The Ancestral Journey of the Navajo

For years,  anthropologists and archaeologists  have puzzled over the origins of two famous aboriginal groups in the American Southwest:  the Navajo and Apache people. The traditional  languages spoken by the Navajo and the Apache differ strikingly from those of their neighbors,  so much so that if you look at a linguistic map their homelands stand out like islands in a great sea.

But their languages  are very closely related to the mother tongues of aboriginal people living in the subarctic in northwestern Canada and Alaska:  indeed they belong to the same Athapaskan family.  Moreover,   linguists have long suggested that the ancestors of the Navajo and Apache people splintered off from their subarctic cousins roughly 1200 years ago.  This begs a fascinating question.   What might have prompted the ancestral Navajo and Apache to abandon their homeland in the northern forests and  journey thousands of miles south to a very unfamiliar desert?

Some years ago,  University of Alaska archaeologist William Workman proposed a possible answer.   He suggested that the eruption of the  White River volcano in southern Alaska around 1200 years ago could well have driven out both game and human hunters.    Ash from the volcano blanketed a region of some 250,000 square kilometers:  in some parts it reached 1.5 meters in thickness.  All this, observed Workman, could well have forced the region’s Athapaskan speakers  to search for a new homeland in the south.

Yesterday,  a team led by Simon Fraser University researcher Tyler Kuhn shed new light on the dire nature of this eruption.  In a new online paper in Molecular Ecology,  Kuhn and his colleagues compared ancient DNA from caribou bones from the Yukon that dated before and after A. D. 1000.  As the team discovered, the caribou living there before the White River eruption were genetically different from the caribou that resided there after.

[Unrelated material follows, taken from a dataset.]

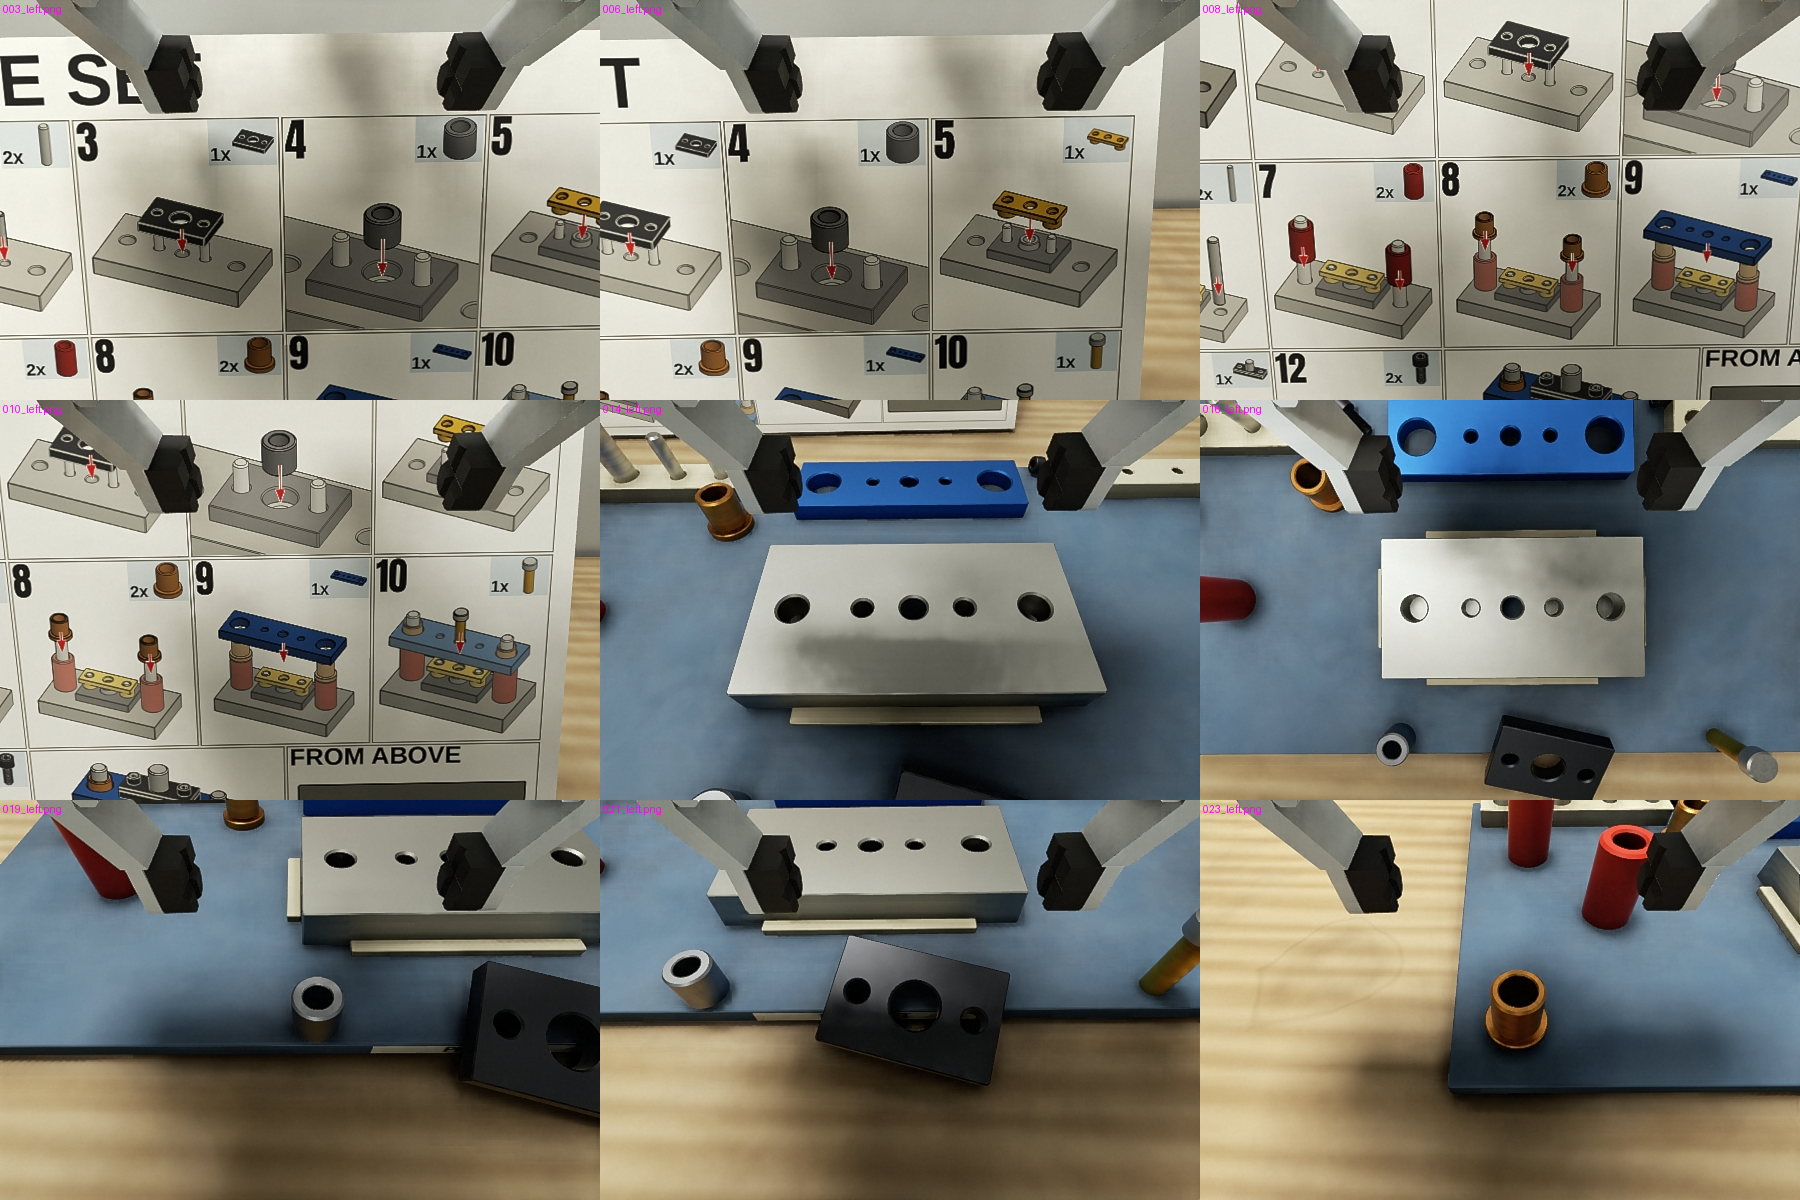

In other words,  a big change occurred in the local caribou population around the time of the White River eruption.   The old herds vanished,  and later new caribou herds moved in–quite likely as the land greened and grasses,   sedges, willows and the like took hold once again.

All this strongly suggests that Athapaskan hunters  in the area would have struggled to  survive after the eruption.  And indeed,  archaeological evidence from the Yukon points to a major human transition as well.  Before the eruption, the local hunters  relied on throwing darts as their main weapon.  After the ash fell, however,  the inhabitants favored bow and arrows.

We are still a long way from definitive answers,  but I’d say that it is looking more and more as if immense volcanic ash clouds, sunless days and a terrible  famine   changed the course of North American prehistory,  pushing ancestors of the Navajo and the Apache peoples far to the south.